Health
Interview: Nealey Conquest
With a name like this, and it is her given one, you’d be forgiven for assuming that Nealey has a number of accomplishments under her proverbial belt. A fundraiser for The Karuna Trust, coordinator of the Wellbeing rooms, winner of funding from The School for Social Entrepreneurs, and creator of Community Conscious, she won’t prove you wrong. Alongside this, Nealey works as a holistic masseur and a life-drawing model. She moved to Bristol at the end of 2010 and I put it to her that she has got quite a lot done in that short space of time.
We are sat in a coffee house in Totterdown. The walk we had planned in Leigh Woods has been rained off so we huddle and nurse hot drinks. Nealey explains that she came to Bristol after completing a degree in fine art and sculpture in Norwich. She’d started volunteering for The Karuna Trust, a charity that works with lower caste tribal communities in India and Nepal. By the end of 2010, she ended up living in Bristol and working professionally for Karuna as a solo fundraiser.
“It’s a Buddhist charity so I feel like I’m surrounded by people who are a lesson in being kind and compassionate and that feels very nourishing – to be involved with people who put that in the centre of what they’re doing in the world.”
is needed now More than ever
By the end of 2011 she began to think about setting up a community project. She was working as a masseur at Hamilton House and wanted to do something within holistic therapies. Deciding to set up Community Conscious, a service that brings complimentary therapy to people who wouldn’t usually access it, Nealey used her
connections at Hamilton House. “I had always wanted to do social work, so it made sense to provide that service there.”

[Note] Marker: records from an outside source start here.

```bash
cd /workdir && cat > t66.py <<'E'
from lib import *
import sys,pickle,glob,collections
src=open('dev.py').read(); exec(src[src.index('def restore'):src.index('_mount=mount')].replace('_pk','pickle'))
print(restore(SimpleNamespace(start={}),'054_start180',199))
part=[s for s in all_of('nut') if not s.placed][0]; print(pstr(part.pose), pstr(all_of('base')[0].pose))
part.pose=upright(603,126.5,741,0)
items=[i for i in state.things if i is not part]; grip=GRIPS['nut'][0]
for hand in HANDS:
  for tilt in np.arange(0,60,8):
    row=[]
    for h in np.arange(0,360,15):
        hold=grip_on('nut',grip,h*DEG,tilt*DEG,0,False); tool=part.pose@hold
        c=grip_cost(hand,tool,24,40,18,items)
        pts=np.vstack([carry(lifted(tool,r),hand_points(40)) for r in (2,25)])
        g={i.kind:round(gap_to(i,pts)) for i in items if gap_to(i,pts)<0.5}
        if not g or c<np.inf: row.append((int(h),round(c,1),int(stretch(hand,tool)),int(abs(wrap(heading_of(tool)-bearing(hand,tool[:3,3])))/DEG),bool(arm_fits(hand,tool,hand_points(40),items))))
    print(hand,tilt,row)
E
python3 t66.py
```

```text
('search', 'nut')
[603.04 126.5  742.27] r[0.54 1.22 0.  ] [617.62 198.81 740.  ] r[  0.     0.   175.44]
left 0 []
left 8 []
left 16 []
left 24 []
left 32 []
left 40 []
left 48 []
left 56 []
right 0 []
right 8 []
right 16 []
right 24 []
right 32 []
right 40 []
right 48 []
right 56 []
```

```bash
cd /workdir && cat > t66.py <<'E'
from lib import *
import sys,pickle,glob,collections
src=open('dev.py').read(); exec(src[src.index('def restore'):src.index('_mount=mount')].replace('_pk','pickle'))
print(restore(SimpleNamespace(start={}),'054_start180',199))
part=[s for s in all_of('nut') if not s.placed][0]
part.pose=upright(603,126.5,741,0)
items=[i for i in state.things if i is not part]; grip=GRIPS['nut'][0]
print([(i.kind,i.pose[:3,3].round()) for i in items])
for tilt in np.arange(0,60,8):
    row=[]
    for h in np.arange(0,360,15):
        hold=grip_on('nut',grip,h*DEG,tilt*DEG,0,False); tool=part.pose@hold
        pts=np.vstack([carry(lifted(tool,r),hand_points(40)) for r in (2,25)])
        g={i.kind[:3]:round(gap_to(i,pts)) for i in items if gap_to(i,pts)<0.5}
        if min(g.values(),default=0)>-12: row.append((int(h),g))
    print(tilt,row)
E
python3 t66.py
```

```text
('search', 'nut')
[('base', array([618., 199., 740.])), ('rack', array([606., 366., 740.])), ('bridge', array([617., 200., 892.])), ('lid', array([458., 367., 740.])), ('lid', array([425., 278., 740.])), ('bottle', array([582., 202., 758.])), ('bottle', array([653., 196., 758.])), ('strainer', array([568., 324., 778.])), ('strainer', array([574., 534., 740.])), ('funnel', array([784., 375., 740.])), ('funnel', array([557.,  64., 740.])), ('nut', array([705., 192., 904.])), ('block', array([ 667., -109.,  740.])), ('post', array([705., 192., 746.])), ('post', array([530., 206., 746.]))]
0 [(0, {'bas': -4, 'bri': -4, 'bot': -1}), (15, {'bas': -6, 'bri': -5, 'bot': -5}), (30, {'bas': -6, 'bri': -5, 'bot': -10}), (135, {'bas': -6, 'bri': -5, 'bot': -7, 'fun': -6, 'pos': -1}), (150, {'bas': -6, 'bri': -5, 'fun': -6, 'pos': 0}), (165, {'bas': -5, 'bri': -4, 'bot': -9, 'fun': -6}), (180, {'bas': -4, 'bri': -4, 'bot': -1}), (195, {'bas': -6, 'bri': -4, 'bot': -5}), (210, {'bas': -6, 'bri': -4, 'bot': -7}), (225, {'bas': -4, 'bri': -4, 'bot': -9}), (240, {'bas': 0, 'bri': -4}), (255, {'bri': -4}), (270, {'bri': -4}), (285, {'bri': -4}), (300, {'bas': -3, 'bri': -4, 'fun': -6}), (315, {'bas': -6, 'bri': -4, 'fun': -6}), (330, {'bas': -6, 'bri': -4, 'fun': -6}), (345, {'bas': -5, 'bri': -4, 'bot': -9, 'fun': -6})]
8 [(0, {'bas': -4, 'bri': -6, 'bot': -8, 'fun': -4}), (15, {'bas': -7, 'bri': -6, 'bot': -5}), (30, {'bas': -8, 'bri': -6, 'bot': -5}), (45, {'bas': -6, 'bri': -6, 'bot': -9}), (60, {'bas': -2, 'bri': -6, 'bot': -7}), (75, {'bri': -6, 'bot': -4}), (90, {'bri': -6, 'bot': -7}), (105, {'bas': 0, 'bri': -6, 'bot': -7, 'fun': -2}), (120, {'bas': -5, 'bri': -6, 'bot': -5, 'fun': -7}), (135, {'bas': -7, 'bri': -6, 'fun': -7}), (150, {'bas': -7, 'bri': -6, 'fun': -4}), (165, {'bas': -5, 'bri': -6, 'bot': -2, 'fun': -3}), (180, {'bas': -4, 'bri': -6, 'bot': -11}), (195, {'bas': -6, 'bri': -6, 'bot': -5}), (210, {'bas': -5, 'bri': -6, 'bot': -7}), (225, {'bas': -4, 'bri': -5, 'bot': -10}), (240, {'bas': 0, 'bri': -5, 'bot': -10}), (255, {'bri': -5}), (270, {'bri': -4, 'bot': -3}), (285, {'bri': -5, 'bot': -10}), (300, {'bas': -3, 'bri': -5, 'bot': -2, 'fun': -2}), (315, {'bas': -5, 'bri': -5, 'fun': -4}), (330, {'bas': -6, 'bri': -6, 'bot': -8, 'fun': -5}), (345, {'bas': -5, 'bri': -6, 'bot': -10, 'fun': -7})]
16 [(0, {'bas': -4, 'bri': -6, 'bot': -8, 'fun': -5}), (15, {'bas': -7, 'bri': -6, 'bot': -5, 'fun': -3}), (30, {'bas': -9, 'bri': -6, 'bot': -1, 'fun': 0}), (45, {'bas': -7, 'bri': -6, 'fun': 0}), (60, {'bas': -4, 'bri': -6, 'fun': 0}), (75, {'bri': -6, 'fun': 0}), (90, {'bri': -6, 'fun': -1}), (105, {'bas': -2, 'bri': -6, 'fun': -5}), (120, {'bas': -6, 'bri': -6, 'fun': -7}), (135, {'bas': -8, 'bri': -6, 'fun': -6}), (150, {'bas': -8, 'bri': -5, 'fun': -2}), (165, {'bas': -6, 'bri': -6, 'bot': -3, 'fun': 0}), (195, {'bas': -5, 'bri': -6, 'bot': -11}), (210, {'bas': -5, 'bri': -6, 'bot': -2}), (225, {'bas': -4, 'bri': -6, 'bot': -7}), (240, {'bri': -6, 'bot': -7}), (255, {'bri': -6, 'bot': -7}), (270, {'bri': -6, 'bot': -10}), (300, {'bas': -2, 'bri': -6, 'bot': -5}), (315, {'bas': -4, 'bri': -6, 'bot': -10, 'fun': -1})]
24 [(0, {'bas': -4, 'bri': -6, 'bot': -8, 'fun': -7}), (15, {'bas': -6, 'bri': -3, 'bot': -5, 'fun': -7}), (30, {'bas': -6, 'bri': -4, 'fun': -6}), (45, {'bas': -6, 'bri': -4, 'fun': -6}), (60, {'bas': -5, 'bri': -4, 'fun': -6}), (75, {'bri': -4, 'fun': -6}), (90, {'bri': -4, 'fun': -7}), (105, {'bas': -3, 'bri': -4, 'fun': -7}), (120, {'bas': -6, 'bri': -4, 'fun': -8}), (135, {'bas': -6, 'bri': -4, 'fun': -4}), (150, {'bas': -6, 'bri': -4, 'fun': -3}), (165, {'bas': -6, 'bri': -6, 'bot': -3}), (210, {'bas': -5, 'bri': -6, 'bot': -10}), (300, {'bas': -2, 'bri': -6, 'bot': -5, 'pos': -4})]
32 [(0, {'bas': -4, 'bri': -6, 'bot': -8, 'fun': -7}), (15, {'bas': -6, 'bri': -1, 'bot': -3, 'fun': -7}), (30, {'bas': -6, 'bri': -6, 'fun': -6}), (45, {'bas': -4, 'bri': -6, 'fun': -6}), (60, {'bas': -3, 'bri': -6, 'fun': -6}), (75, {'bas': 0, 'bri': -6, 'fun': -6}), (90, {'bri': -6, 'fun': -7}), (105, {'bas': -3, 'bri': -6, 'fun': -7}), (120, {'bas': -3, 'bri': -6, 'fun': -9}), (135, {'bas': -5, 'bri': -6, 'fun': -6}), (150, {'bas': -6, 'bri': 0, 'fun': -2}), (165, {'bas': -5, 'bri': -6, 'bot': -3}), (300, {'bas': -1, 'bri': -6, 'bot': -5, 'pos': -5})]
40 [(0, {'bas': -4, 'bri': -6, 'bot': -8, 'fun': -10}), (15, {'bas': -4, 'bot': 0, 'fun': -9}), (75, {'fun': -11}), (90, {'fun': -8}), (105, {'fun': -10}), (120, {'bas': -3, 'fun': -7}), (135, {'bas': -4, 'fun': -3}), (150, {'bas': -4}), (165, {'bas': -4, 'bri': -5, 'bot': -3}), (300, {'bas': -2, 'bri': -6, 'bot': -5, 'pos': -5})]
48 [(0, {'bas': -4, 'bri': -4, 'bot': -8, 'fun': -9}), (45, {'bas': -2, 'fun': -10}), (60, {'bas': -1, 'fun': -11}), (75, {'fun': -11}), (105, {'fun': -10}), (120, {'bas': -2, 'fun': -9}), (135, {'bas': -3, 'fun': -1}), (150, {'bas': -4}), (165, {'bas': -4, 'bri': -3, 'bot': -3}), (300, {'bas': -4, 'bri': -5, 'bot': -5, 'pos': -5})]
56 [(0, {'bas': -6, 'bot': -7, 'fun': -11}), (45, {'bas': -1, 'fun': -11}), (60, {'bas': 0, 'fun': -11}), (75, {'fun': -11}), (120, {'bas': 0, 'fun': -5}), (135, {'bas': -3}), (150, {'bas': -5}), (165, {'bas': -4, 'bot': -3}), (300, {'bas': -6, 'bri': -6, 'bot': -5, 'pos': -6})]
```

In 2012 Nealey got funding from the School for Social Entrepreneurs and ran an intervention of complementary therapies to people with mental health and addiction issues who access the Second Step Service. Soon after, Nealey was offered the position of community coordinator within the Wellbeing Rooms, working alongside two others. Community Conscious became integrated and for the first time, Nealey was paid to run it. “Community Conscious was allowed to thrive as the outreach element of Wellbeing.”
A recent success for this collaboration was last year’s crowdfund to raise £3700. The aim was to fund work with fifteen care homes for the elderly within Bristol in order to tackle isolation and loneliness amongst the residents.
“We offered massage and mindfulness tasters. We simultaneously found a pot of funding from Bristol Ageing Better to train staff in basic hand massage techniques and to work holistically with care homes and give them tools for self-development and to care better for their residents. It was an all or nothing kickstart so that was quite stressful, I worked very hard at that time. In the end, we surpassed our target; we got £4200.”
This year alongside continuing their work with older people, Wellbeing has decided to work with young people. “We want to help younger people improve their mental health. There is a Wellbeing event coming up in June ‘Staying sane in a frantic world’ a fundraiser for this project.”
Nealey has just arrived back from India where she was working with Karuna’s project partners, with people with no healthcare, no knowledge of human rights, no access to education.
“All the work I’ve done involves helping people to improve their wellness or to connect with their inspiration, and it’s satisfying to be part of work that enables me to connect with others meaningfully and to help others to do the same.”